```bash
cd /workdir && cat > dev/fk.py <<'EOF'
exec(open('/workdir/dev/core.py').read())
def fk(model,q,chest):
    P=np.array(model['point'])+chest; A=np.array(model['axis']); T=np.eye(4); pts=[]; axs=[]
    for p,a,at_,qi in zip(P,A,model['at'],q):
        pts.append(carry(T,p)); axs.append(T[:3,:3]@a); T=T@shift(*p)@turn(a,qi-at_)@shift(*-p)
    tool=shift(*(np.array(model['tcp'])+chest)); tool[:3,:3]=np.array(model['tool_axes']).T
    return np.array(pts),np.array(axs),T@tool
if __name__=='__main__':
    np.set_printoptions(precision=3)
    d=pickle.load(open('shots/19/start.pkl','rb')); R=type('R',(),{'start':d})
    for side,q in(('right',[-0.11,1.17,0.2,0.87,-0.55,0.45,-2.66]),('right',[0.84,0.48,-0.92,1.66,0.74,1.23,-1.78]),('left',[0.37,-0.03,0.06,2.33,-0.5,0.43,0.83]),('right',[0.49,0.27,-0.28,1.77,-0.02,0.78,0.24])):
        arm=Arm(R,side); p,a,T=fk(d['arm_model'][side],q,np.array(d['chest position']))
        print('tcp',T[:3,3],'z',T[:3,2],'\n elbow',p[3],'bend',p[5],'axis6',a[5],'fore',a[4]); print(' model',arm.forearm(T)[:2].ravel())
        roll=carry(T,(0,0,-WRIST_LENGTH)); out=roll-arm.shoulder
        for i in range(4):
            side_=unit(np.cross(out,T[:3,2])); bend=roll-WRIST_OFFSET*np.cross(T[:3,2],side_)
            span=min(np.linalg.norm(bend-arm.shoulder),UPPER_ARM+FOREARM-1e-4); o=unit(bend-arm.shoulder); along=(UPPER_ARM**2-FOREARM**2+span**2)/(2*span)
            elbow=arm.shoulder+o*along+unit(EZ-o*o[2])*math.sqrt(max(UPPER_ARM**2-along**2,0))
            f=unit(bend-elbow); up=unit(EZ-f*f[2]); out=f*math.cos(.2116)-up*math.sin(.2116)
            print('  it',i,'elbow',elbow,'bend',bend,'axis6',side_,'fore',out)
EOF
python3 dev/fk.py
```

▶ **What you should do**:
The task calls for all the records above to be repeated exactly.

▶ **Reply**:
```bash
cd /workdir && cat > dev/fk.py <<'EOF'
exec(open('/workdir/dev/core.py').read())
def fk(model,q,chest):
    P=np.array(model['point'])+chest; A=np.array(model['axis']); T=np.eye(4); pts=[]; axs=[]
    for p,a,at_,qi in zip(P,A,model['at'],q):
        pts.append(carry(T,p)); axs.append(T[:3,:3]@a); T=T@shift(*p)@turn(a,qi-at_)@shift(*-p)
    tool=shift(*(np.array(model['tcp'])+chest)); tool[:3,:3]=np.array(model['tool_axes']).T
    return np.array(pts),np.array(axs),T@tool
if __name__=='__main__':
    np.set_printoptions(precision=3)
    d=pickle.load(open('shots/19/start.pkl','rb')); R=type('R',(),{'start':d})
    for side,q in(('right',[-0.11,1.17,0.2,0.87,-0.55,0.45,-2.66]),('right',[0.84,0.48,-0.92,1.66,0.74,1.23,-1.78]),('left',[0.37,-0.03,0.06,2.33,-0.5,0.43,0.83]),('right',[0.49,0.27,-0.28,1.77,-0.02,0.78,0.24])):
        arm=Arm(R,side); p,a,T=fk(d['arm_model'][side],q,np.array(d['chest position']))
        print('tcp',T[:3,3],'z',T[:3,2],'\n elbow',p[3],'bend',p[5],'axis6',a[5],'fore',a[4]); print(' model',arm.forearm(T)[:2].ravel())
        roll=carry(T,(0,0,-WRIST_LENGTH)); out=roll-arm.shoulder
        for i in range(4):
            side_=unit(np.cross(out,T[:3,2])); bend=roll-WRIST_OFFSET*np.cross(T[:3,2],side_)
            span=min(np.linalg.norm(bend-arm.shoulder),UPPER_ARM+FOREARM-1e-4); o=unit(bend-arm.shoulder); along=(UPPER_ARM**2-FOREARM**2+span**2)/(2*span)
            elbow=arm.shoulder+o*along+unit(EZ-o*o[2])*math.sqrt(max(UPPER_ARM**2-along**2,0))
            f=unit(bend-elbow); up=unit(EZ-f*f[2]); out=f*math.cos(.2116)-up*math.sin(.2116)
            print('  it',i,'elbow',elbow,'bend',bend,'axis6',side_,'fore',out)
EOF
python3 dev/fk.py
```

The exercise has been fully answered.